What are people's experiences with anti anxiety meds? Because so far for us, they don't seem to be having any effect at all.

Thanks for your responses. It's nice to not feel alone.

Re: Walking that fine line between helping and enabling....

Hi Helen

I'm glad you have found the site it's wonderful and everyone is so helpful. I'm not sure if my actions have helped my son or not but i have done what i think is best at the time. Everyone kept telling me to just make him go to school in the beginning - oh how i tried believe you me and only another SR parent will understand.

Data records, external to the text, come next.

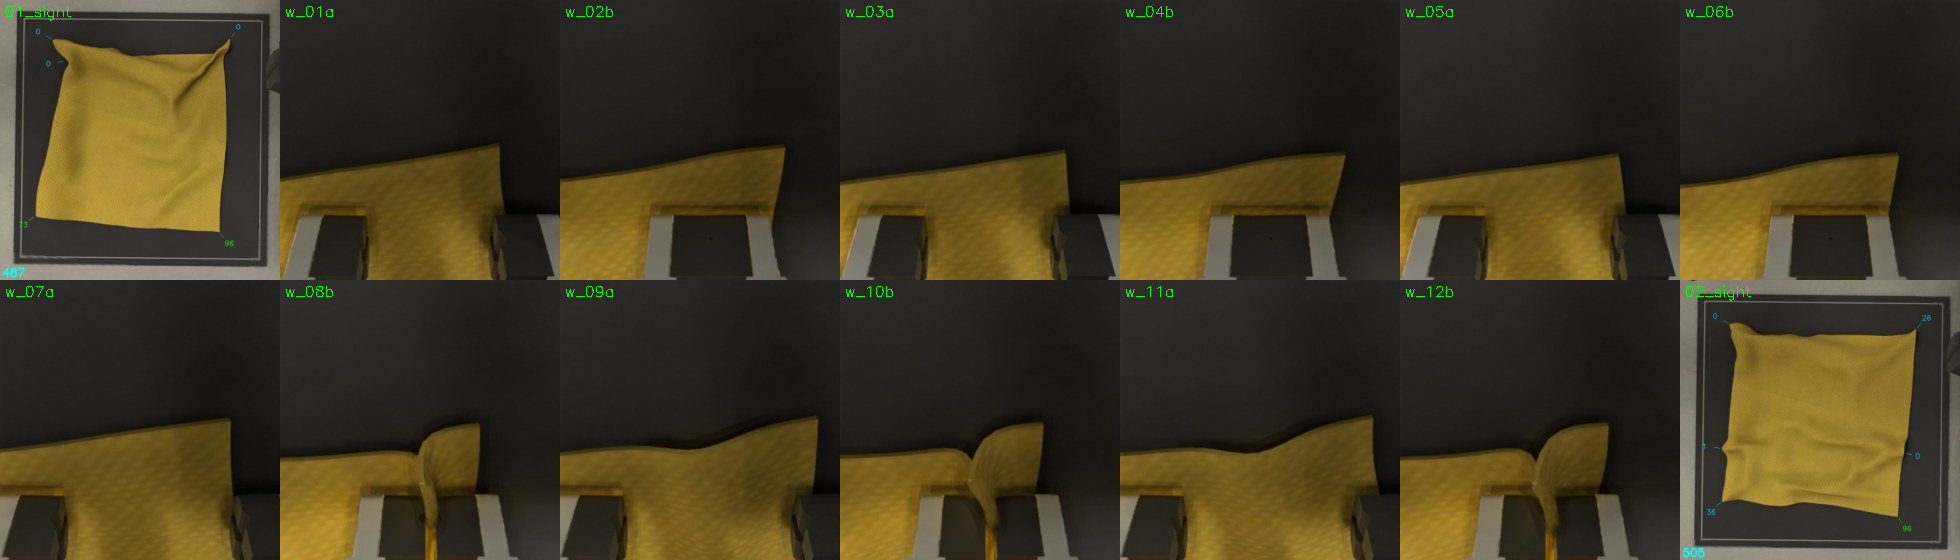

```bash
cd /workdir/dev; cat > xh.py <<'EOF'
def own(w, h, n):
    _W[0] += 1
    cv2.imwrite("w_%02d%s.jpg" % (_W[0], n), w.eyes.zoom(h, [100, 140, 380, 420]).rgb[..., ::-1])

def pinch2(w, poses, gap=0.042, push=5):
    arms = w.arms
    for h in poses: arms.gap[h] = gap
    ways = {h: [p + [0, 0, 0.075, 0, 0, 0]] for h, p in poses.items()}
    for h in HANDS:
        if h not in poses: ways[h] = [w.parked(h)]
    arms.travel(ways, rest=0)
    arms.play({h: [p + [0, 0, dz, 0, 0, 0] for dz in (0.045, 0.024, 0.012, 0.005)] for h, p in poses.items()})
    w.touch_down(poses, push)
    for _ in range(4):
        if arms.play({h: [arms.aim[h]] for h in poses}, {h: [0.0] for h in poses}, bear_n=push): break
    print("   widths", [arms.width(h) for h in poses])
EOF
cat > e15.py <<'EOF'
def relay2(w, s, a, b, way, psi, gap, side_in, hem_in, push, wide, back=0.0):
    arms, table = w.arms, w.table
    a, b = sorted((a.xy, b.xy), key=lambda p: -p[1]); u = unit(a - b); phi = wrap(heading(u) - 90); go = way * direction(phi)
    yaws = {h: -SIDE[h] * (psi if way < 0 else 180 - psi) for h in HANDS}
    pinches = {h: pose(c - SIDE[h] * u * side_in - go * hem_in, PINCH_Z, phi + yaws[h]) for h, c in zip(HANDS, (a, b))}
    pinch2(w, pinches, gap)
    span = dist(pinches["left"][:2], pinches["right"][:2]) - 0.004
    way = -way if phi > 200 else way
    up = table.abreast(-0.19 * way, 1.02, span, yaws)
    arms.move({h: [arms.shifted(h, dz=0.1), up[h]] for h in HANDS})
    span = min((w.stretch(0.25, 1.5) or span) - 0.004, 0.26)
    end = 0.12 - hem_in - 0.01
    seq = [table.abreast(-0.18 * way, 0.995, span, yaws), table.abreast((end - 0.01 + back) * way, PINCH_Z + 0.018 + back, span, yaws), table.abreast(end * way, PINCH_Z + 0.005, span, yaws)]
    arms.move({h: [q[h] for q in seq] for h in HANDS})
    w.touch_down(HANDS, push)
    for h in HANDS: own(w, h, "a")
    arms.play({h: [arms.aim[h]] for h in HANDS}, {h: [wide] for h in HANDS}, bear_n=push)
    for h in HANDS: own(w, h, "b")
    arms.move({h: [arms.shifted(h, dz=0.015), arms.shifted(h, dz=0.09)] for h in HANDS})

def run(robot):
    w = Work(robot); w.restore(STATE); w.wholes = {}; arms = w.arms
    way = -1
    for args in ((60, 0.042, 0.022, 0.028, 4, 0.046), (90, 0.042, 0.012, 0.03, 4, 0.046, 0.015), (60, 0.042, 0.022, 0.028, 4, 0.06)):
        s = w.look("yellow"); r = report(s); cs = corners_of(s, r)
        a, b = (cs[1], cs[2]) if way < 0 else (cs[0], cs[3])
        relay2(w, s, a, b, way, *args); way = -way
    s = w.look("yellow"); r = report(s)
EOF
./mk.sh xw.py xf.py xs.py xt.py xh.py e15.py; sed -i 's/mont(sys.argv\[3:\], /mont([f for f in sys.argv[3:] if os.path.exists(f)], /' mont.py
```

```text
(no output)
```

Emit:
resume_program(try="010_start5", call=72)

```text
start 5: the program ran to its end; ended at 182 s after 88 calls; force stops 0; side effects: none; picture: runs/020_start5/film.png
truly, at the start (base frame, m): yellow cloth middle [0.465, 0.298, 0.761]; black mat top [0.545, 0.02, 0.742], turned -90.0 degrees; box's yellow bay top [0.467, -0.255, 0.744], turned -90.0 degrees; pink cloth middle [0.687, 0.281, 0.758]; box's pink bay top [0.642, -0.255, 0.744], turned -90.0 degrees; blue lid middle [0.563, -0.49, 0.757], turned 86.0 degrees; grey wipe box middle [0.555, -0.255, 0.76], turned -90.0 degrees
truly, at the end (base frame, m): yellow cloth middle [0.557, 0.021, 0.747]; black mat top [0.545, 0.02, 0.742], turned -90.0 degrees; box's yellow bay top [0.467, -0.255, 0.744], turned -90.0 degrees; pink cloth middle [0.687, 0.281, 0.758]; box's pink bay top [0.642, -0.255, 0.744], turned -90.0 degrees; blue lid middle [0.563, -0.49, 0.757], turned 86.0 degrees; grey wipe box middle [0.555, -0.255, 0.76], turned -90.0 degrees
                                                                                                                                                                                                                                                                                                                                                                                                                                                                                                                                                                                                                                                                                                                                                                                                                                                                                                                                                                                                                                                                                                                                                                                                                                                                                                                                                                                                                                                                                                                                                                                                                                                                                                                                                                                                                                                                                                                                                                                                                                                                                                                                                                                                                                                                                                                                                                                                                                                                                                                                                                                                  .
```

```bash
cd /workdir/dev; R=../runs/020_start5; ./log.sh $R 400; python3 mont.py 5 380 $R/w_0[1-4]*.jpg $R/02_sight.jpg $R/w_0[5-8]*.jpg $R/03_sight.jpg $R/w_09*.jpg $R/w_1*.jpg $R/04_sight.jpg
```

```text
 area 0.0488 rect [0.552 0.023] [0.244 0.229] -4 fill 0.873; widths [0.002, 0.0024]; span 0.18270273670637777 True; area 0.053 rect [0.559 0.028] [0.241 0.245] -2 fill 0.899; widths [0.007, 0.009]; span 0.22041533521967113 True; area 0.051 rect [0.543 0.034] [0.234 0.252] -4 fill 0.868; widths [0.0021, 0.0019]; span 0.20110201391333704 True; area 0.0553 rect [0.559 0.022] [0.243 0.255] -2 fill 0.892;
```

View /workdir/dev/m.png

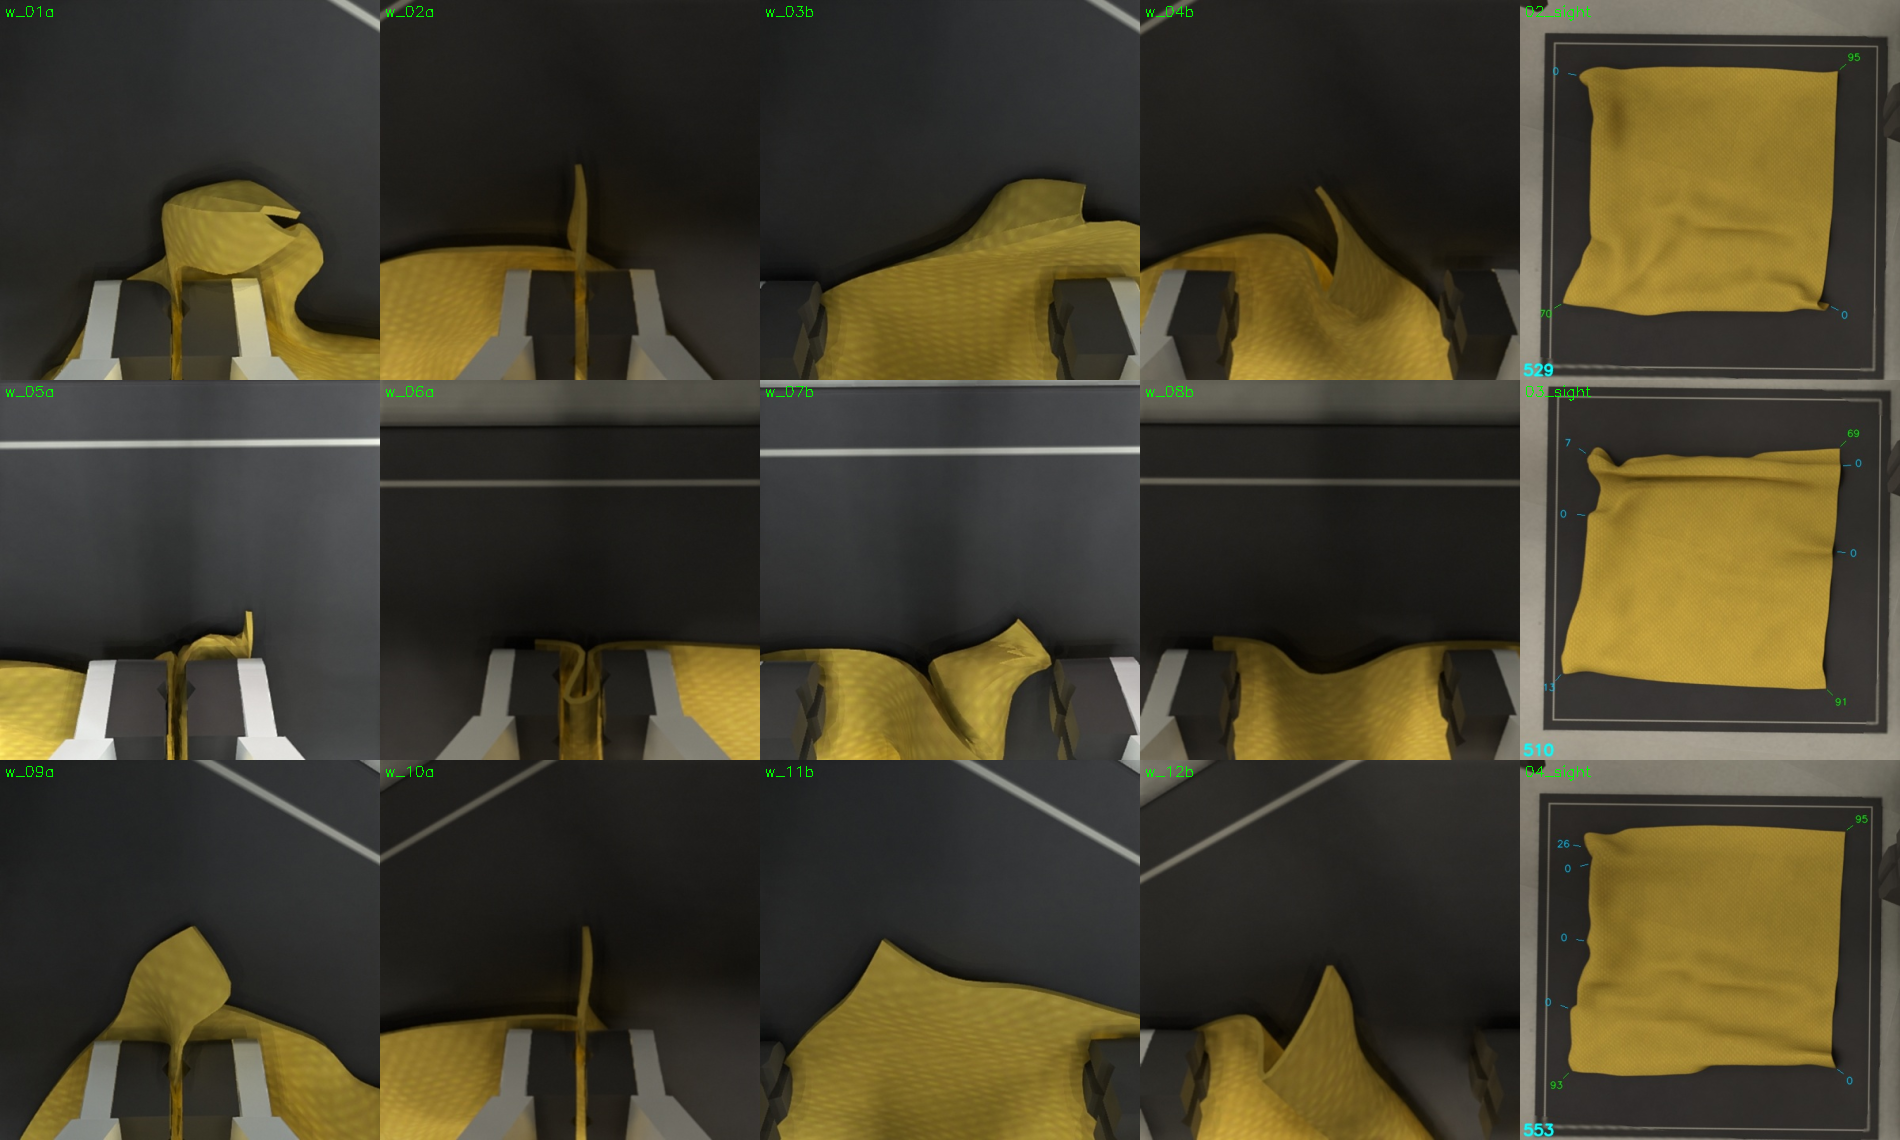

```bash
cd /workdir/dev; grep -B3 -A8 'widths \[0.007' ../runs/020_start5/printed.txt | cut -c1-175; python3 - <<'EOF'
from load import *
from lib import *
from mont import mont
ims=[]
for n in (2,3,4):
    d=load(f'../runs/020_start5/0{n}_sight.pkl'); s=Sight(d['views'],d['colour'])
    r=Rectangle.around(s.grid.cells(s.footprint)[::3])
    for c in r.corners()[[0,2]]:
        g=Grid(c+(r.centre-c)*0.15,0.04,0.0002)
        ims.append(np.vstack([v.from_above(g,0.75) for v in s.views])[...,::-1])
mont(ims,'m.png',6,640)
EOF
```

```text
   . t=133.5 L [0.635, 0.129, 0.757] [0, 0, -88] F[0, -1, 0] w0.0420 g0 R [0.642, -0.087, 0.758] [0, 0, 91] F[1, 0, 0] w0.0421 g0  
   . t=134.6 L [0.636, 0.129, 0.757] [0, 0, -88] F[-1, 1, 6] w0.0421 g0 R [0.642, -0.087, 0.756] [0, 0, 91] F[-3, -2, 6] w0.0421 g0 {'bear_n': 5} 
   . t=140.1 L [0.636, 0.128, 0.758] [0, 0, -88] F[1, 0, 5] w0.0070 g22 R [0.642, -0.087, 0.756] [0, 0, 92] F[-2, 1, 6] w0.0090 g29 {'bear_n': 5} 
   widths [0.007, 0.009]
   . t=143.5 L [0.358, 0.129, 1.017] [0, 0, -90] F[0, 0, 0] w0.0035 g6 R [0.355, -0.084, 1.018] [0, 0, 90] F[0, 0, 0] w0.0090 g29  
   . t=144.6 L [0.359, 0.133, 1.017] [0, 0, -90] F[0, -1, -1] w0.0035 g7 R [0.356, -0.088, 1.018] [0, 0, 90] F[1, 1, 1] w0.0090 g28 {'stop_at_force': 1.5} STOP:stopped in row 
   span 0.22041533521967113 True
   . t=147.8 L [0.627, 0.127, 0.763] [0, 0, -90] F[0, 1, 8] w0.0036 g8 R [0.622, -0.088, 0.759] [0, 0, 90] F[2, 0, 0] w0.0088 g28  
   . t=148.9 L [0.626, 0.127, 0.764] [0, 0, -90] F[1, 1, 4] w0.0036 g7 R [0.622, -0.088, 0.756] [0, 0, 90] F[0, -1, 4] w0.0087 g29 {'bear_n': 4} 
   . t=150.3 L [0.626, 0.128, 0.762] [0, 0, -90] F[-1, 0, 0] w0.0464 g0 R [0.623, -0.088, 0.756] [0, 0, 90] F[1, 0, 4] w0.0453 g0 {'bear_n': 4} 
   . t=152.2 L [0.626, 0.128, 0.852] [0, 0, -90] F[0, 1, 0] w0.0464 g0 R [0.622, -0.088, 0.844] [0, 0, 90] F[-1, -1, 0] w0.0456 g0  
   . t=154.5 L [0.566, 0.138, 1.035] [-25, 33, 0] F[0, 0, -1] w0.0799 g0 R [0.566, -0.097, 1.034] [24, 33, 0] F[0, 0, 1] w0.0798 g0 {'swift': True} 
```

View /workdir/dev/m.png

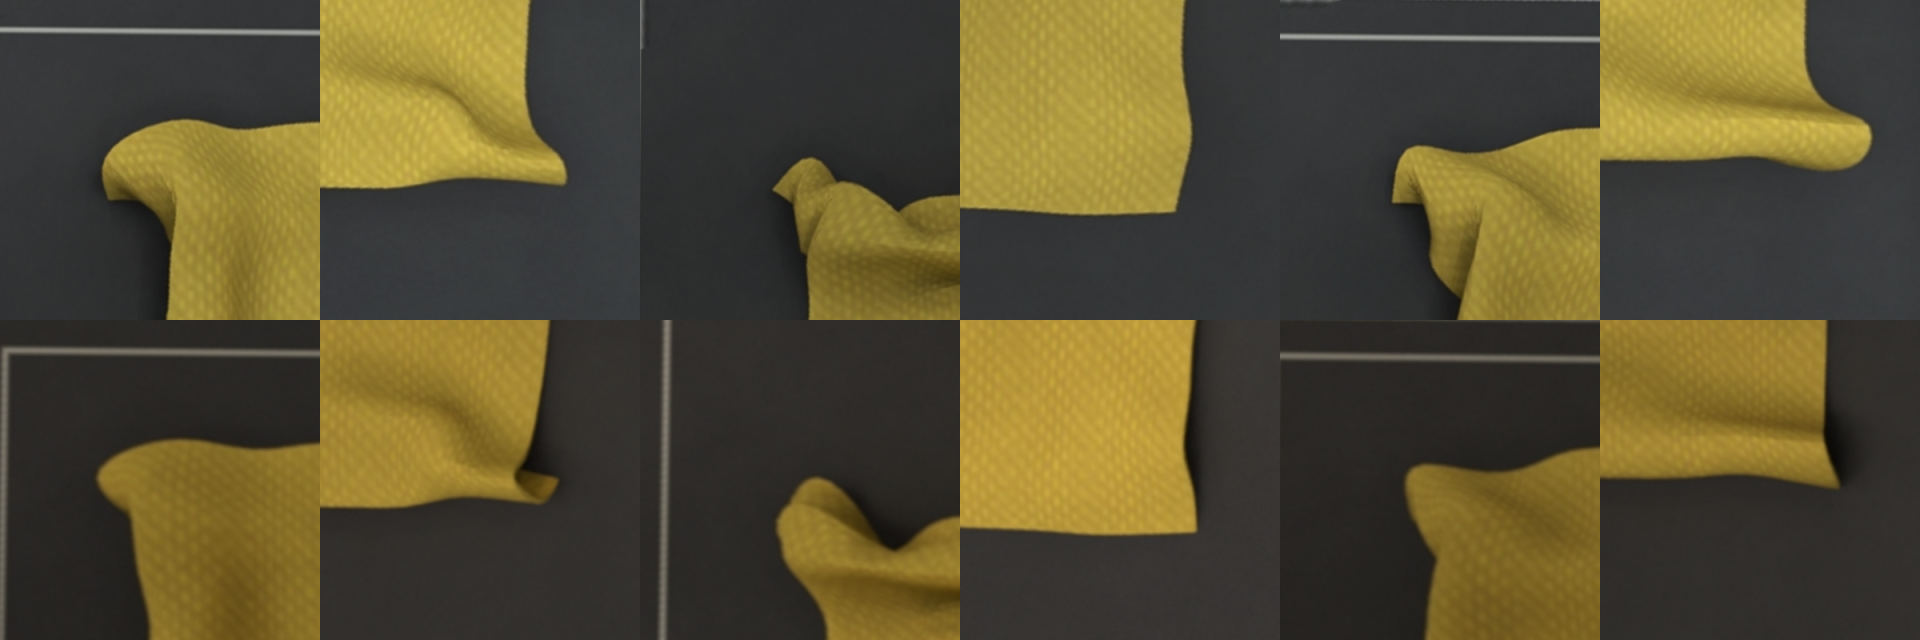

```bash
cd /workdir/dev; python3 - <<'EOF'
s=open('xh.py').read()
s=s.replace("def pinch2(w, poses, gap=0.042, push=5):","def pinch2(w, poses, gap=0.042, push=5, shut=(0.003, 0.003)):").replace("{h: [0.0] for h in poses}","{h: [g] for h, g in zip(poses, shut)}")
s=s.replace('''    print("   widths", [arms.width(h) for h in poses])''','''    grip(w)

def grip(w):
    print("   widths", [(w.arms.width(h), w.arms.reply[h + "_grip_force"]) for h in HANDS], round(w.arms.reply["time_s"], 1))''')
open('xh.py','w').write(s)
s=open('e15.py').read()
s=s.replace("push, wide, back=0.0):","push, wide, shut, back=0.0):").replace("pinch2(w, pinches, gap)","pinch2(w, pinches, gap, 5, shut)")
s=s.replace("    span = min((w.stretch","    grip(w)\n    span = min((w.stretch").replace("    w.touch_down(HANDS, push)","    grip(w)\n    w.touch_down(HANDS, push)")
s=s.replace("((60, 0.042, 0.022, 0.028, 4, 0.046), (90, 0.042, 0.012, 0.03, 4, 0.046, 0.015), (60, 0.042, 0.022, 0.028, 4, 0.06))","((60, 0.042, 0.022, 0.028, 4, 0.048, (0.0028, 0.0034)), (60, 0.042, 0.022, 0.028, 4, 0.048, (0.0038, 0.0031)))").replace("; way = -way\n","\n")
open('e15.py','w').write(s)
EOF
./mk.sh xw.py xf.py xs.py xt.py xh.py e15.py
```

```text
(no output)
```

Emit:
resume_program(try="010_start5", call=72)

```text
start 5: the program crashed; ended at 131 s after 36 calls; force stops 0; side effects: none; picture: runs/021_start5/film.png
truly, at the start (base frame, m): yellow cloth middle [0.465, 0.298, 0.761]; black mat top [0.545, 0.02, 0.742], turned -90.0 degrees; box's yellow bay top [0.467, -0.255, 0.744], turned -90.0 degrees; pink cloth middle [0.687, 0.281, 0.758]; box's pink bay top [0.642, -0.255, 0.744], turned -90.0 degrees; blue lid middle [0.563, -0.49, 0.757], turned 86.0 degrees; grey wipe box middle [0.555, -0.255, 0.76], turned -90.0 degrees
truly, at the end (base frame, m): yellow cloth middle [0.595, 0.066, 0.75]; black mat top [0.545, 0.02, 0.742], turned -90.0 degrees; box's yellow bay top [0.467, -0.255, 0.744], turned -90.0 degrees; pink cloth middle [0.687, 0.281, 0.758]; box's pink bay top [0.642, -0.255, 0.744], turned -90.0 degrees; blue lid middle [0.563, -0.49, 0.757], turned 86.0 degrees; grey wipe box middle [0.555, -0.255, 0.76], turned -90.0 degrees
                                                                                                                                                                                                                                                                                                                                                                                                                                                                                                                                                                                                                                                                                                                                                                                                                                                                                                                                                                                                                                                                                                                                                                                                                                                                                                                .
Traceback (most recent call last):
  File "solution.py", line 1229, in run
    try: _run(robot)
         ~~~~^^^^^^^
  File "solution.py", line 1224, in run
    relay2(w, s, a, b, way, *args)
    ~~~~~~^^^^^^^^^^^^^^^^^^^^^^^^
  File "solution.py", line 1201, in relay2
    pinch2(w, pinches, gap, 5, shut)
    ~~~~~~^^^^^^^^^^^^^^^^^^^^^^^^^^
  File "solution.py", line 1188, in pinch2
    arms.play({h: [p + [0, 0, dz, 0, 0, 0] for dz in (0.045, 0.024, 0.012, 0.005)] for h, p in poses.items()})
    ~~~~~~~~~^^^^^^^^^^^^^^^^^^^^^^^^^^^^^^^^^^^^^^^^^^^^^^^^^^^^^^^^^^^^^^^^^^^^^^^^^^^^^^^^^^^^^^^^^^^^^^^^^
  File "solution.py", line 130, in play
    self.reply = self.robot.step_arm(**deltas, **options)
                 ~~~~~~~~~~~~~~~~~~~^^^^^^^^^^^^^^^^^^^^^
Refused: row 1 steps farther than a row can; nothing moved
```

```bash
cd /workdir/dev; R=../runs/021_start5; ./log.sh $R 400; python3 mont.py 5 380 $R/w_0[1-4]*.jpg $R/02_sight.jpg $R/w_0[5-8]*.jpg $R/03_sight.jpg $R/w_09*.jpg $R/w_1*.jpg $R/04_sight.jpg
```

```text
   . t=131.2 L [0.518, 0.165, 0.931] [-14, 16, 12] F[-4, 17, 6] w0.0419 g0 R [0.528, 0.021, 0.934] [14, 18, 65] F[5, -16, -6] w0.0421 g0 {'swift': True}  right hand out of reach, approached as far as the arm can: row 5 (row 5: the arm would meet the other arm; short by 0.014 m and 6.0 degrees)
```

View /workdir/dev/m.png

Keep posting it really helps..
Sarah x

Re: Walking that fine line between helping and enabling....

Hi Helen,

I have not had the experience with my son with anti anxiety medication but I do know that it can take anything from 6 weeks to up to 3 months before it works properly . So you might have a way to go?
I can identify with your frustration and the fact that there is no room for reason at the time that our children seem to be held in a brace by the fear that grips them.
I was a secondary school teacher and have to say I did not come across SR during my time of teaching. I wonder now if I missed it or whether in fact this is a new thing gripping our kids?
Keep doing what you think is best, Helen....we are all doing the best we can.
Linda

Re: Walking that fine line between helping and enabling....

Helen
My son has been on medication for nearly 3 years and swears by them - won't leave the house without them. Although he is not at school they have helped him in other ways - at one point he wouldn't leave the house or even answer the phone. His medication is for panic attacks to slow his heart rate down when he gets anxious. His anxieties are down to a sick phobia - he can't go anywhere he has either been sick or felt sick, i have even had to move house due to his condition and he won't stay at his grandparents.

Sarah xx

Re: Walking that fine line between helping and enabling....

Hi Sarah,
I can sort of understand your son because I had a bit of a"sick" phobia when I was a pre-teen. Actually at times it was quite severe. Glad I outgrew that one.....
I am trying to be patient with the whole medication process because it is such an inexact science with dosages, etc. I hate the whole idea in the first place but if it makes him feel better I'm grateful for it, I guess.
I was just thrilled yesterday when my son finally went to school for the last two classes of the week. A small step forward after what seemed like ten giant steps backward. We were having "duvet mornings" (as Simon calls them) every day and I was very close to just giving up. Although now we have a three day weekend which does not help. Losing momentum is bad in my son's case. Too much time to think.